The fire was pitifully small, but the faint orange glow was the most beautiful thing he had ever seen. It meant a few more minutes. A few more breaths.
He huddled as close as his leg allowed, holding his aching hands towards the meager heat. The shadows danced harshly against the rock wall, long and twisting inside the little alcove. And he was utterly, completely, alone.
If he knew any better, he should very well still consider himself dead, or as good as it.
And a probably dead John Marston shouldn't be vying for such a mortal vice like a cigarette in a situation like this, but he supposed he was a lot sicker than he ever gave himself credit for.
With only a few matches left intact in the box, he nearly snaps another under his trembling fingers before finally managing to light the end of his cigarette. He takes a long, shaky drag, swallowing down the urge to cough again.
Arthur's gonna be pissed. He thought again, the notion circling his exhausted mind.
He thought of Abigail. Of Jack. And a fresh wave of more complicated despair washed over him. He'd promised them, in his own inarticulate way, to be better, despite the way that was seeming to turn out. And here he was instead, probably about to die in a hole in the ground because he couldn't outsmart a pack of wolves or keep his seat on a spooked horse.
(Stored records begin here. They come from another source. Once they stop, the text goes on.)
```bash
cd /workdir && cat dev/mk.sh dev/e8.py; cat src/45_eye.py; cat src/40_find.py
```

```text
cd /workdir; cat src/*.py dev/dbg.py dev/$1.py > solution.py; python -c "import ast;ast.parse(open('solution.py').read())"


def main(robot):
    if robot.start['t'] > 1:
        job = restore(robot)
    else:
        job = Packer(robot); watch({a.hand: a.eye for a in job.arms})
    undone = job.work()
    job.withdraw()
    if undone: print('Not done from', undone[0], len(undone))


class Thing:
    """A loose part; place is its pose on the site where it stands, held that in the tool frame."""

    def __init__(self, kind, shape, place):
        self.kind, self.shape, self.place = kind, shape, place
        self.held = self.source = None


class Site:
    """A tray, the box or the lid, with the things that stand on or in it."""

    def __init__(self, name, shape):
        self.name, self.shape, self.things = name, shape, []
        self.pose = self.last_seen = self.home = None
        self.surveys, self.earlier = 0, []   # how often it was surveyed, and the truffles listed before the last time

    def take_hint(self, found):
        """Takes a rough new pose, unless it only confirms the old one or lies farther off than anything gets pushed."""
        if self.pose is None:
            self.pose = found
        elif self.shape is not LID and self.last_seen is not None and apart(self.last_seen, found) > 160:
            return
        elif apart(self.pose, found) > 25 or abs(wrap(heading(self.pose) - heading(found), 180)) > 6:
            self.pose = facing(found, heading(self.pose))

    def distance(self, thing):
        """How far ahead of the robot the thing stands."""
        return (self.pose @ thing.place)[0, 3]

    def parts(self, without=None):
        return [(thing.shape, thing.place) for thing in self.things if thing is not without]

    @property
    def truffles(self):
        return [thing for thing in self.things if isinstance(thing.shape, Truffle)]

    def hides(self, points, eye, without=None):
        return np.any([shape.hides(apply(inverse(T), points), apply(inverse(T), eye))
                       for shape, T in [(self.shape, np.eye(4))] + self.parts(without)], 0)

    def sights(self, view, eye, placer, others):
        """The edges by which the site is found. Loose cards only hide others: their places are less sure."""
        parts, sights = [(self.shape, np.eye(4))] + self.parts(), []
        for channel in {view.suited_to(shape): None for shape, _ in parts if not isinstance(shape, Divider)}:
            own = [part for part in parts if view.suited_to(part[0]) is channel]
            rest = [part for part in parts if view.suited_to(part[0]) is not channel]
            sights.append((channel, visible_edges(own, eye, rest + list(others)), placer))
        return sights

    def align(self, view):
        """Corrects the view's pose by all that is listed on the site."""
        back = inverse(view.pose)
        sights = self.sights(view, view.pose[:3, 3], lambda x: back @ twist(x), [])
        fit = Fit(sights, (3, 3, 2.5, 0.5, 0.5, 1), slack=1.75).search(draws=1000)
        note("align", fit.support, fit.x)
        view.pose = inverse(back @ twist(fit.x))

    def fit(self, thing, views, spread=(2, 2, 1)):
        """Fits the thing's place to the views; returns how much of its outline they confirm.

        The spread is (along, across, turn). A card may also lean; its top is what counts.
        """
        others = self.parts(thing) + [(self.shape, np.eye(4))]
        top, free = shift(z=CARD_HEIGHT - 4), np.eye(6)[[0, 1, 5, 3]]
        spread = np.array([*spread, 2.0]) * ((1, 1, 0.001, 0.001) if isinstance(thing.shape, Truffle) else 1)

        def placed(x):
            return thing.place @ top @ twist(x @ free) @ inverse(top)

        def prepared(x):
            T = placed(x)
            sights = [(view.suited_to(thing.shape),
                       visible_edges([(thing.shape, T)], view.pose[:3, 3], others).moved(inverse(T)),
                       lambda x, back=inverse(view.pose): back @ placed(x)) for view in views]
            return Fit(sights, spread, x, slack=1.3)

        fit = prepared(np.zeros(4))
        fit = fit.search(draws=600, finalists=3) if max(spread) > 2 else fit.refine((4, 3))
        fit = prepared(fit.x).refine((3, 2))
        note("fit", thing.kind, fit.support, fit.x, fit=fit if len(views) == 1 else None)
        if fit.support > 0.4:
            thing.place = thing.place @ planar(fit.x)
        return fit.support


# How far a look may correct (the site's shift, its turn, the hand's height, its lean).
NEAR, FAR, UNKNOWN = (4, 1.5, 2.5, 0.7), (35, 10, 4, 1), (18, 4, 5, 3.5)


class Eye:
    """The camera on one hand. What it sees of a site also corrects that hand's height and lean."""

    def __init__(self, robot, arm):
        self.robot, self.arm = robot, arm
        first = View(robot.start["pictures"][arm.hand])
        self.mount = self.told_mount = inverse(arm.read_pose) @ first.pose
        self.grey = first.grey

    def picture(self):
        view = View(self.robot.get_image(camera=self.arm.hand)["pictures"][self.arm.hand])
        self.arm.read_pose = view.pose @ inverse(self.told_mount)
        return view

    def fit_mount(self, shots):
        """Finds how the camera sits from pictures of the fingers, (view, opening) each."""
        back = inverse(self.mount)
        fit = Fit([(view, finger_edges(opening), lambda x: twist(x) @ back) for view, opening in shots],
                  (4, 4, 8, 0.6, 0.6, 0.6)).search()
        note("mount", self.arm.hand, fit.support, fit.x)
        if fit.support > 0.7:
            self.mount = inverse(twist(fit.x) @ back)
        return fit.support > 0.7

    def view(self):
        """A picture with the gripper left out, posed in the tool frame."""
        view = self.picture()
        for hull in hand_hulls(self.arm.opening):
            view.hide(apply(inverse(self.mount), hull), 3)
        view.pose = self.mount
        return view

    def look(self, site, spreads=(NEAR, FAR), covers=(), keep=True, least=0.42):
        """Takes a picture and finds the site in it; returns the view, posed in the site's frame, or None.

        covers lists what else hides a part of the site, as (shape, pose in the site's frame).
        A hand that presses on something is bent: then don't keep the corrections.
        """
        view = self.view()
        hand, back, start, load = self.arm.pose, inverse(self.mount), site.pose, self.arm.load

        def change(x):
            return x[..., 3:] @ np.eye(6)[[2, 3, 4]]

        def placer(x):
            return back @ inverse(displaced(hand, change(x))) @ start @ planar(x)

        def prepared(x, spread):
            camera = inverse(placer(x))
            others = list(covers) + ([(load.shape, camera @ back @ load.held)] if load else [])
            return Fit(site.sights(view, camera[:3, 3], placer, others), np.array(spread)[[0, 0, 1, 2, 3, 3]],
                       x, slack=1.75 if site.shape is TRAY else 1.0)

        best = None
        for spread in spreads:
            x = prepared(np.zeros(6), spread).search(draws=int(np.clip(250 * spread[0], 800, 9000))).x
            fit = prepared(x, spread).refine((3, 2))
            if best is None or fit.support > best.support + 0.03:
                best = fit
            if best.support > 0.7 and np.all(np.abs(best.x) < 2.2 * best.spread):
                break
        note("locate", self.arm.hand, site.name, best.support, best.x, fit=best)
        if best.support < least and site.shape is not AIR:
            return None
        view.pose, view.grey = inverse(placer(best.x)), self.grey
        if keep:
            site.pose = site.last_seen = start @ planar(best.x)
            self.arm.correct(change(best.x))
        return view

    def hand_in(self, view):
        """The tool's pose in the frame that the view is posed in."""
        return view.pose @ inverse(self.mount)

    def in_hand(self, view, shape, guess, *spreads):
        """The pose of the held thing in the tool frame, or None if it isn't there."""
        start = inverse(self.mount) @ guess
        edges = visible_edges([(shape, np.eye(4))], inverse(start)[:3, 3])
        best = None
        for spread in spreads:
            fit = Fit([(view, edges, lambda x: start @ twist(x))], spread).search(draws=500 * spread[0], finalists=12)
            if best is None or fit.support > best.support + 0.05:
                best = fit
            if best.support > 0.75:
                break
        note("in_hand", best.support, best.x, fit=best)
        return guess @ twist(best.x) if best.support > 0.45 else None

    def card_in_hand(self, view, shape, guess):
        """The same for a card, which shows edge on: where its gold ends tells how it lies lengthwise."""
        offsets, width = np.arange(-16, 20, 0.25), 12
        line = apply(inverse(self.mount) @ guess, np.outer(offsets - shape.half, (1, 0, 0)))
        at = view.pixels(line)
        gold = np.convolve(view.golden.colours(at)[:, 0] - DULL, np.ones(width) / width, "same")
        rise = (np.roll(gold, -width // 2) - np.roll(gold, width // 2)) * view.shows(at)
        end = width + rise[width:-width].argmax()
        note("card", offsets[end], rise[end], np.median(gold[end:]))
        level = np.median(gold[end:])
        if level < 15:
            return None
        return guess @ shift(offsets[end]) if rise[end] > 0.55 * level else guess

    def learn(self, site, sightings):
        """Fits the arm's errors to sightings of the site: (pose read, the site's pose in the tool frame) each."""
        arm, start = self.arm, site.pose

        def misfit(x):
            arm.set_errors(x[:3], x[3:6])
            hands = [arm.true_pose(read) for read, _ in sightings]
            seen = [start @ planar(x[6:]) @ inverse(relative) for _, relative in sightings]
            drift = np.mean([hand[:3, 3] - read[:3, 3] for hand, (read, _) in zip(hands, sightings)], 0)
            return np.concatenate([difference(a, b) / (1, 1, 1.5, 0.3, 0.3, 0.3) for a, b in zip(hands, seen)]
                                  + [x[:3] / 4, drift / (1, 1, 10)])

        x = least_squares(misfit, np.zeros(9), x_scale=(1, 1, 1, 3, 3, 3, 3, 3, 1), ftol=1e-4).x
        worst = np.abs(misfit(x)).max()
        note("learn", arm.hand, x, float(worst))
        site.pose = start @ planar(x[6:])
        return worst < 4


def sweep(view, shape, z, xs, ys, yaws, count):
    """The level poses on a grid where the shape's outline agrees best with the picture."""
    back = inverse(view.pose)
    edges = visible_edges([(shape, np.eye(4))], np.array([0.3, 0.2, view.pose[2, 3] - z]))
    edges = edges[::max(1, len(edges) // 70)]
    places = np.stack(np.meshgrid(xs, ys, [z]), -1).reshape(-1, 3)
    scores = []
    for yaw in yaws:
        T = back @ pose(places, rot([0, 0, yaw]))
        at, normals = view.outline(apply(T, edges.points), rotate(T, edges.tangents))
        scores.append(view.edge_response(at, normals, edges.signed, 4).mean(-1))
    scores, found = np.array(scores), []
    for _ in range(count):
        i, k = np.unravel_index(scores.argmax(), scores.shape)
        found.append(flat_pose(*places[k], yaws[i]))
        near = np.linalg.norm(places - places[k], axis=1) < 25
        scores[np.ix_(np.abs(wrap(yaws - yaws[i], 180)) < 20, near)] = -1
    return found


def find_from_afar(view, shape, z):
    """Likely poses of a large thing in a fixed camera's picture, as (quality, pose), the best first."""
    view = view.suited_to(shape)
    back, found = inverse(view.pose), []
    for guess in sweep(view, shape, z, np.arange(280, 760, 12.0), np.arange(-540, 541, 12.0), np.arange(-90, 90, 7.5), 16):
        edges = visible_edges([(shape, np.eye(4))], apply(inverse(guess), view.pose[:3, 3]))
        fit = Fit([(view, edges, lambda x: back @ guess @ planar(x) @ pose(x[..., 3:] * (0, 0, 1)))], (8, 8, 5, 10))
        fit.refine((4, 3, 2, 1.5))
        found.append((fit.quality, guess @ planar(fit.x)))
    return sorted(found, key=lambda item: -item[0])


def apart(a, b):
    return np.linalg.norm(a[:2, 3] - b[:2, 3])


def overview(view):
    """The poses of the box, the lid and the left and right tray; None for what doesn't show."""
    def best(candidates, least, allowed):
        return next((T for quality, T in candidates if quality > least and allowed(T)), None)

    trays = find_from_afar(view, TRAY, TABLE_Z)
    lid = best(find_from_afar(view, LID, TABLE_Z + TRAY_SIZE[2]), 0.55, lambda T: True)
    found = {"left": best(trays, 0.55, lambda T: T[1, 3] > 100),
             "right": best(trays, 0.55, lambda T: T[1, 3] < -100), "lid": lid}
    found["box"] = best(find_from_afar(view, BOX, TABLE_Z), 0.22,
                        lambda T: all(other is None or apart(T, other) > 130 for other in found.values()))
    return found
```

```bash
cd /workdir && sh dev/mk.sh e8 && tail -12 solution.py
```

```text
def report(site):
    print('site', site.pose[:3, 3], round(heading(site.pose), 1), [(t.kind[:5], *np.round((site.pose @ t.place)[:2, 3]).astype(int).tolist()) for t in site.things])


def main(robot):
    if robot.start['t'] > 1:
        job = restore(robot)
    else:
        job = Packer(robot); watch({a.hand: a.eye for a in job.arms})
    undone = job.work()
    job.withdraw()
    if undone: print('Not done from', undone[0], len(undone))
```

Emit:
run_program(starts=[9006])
The fire began to die, the branches quickly consumed. He had no strength left to fetch more.
He watched the embers glow, then fade to gray ash, the cold rushing back in more eagerly than before.
His head drooped. Eyes fluttered shut. Maybe it wouldn't be so bad, just to sleep. At least the pain would stop, and the cold would stop. And he could put off worrying about Arthur or Abigail or Jack or the girl from the ferry and Dutch or Micah until he woke up.